Вскоре мы оказались на открытой воде. Стояла ночь, но без луны и звезд. Мы плыли по каналу, который казался мне знакомым. Мы находились в самом центре Ирайи, но нам не попалось ни одной гондолы, ни одного судна. Я не был ни скован, ни связан, мог бы выпрыгнуть из лодки; если бы не получилось, хоть бы закричал о помощи. Но я ничего не предпринял. Может быть, я находился под воздействием заклинания, а может, и в шоке после пыток. Скорее последнее, поскольку мне продолжало казаться, что наяву ничего не происходит, а я просто галлюцинирую.

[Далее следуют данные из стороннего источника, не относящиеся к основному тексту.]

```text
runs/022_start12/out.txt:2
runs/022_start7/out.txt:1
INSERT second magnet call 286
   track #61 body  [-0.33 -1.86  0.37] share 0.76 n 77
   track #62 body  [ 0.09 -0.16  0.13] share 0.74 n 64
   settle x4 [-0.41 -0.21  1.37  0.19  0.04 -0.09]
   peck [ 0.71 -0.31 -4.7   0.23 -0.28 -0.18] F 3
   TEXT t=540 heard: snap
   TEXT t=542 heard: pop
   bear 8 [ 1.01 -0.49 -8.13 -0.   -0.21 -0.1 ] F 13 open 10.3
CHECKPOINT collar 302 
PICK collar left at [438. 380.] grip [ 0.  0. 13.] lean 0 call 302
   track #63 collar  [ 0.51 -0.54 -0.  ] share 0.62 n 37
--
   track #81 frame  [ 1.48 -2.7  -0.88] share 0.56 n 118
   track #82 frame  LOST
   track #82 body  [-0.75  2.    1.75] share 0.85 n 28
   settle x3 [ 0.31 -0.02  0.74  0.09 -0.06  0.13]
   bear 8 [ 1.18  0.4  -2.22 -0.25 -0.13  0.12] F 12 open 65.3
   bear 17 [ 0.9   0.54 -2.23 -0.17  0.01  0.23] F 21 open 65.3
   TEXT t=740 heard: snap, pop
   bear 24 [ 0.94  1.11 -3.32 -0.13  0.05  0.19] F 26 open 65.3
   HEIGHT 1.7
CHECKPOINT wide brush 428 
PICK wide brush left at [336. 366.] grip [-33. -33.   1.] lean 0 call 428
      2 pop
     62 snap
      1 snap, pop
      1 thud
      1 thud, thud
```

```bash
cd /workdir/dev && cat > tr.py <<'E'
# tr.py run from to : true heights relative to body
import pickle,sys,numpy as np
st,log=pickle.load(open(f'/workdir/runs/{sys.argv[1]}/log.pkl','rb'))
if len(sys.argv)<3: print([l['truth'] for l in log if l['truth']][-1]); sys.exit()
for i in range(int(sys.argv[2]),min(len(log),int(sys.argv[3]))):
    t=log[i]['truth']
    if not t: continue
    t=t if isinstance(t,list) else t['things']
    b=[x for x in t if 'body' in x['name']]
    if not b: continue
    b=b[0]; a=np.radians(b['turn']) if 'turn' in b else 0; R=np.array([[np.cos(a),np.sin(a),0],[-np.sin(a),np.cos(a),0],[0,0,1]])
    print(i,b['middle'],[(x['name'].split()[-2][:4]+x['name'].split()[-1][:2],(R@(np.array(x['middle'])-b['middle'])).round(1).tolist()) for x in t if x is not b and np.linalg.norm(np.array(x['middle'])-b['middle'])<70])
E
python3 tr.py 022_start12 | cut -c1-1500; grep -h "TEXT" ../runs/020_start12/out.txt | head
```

Я запомнил из этого путешествия только куски. Мы плыли с такой же скоростью, с какой в свое время спускались по реке с гор, вступая в Гомалалею. В канал впадала Змеиная река, и тут я понял, что мы во власти колдовства, поскольку поднимались вверх, по реке без парусов и весел. Когда мы миновали городские окраины, справа я увидел Священную гору. Затем мне вспоминается какое-то глубокое ущелье. Шипящая за бортом река казалась наполненной не водой, а какой-то темной, густой, маслянистой жидкостью.

Гриф даже не тронул руля, но внезапно судно резко свернуло в сторону, едва не врезавшись в поднимающийся утес. Но там разверзлась пасть пещеры, которую вода, видимо, вымывала не одно столетие. Внутри оказался каменный причал. Гриф привязал лодку, выбрался из нее, обернулся и поманил меня. Каждая оставшаяся в живых частичка души призывала меня сражаться, но я последовал за ним, неловко перешагивая через сиденья в лодке, а затем поднялся вверх, на сырой причал, высеченный в камне. Ноги дрожали, разум вопил: «Беги! Ты не должен подниматься по этим ступеням! Ты не должен!» А я поднимался.

Гриф взял один из факелов, торчащих по обе стороны сводчатого прохода, и еще раз поманил меня. Я услыхал вой и понял, что там, наверху, — огромный разрушенный проклятый город на каменистом плато. И там, наверху, в этом городе, в руинах амфитеатра, сидели терпеливым кольцом те чудовища. И эти твари выли на луну. Я вдруг подумал, что, наверное, они некогда были людьми. Людьми, заключившими черную сделку.

Я шел за Грифом. Мысли мои, замедленные, словно я был под действием наркотиков, говорили мне, что, должно быть, ни одна жертва не вернулась назад по этим ступеням, и я отчаянно начал обдумывать мое положение. Но выхода из него не придумал. Раскатился гул, как от гигантского барабана. Мы вошли в громадный зал, потолок которого уходил высоко во тьму. Я вновь услыхал звук барабана, Гриф повернулся, и я увидел, как горит, трепещет огонек в его пустой глазнице.

Я услышал, как кто-то говорил о моих желаниях, о моих стремлениях, о моей судьбе и потом рассмеялся. Смех гремел все громче, громче, ему вторил вой чудовищ, радующихся боли и смерти, разрастаясь в какофонию.

И появился Равелин. Тишина обрушилась на зал, на этих чудовищ, как удар топора. Гриф превратился в статую. На принце были кроваво-красные штаны и черная длинная туника с золотой шнуровкой вокруг шеи и запястий. На поясе — разукрашенный кинжал. Словно он собрался на придворный прием.

— Итак, мы дошли до конца, Антеро, — сказал Равелин очень спокойно. — Хочешь знать свою судьбу? — Я промолчал. — Через считанные мгновения я лишу тебя физического тела. Большая часть твоей души развеется ветром, когда я подчиню тебя себе. Но ты будешь больше чем просто несчастный скитающийся дух, подобный твоему брату или твоему рабу, убитому этим вот негодяем. Часть тебя я сохраню в моей собственной душе, чтобы ты оказался свидетелем, глядя моими глазами, какие великие изменения придут в этот мир. Свидетелем, беспомощным что-либо сделать, разве что вскрикнуть в безмолвном ужасе.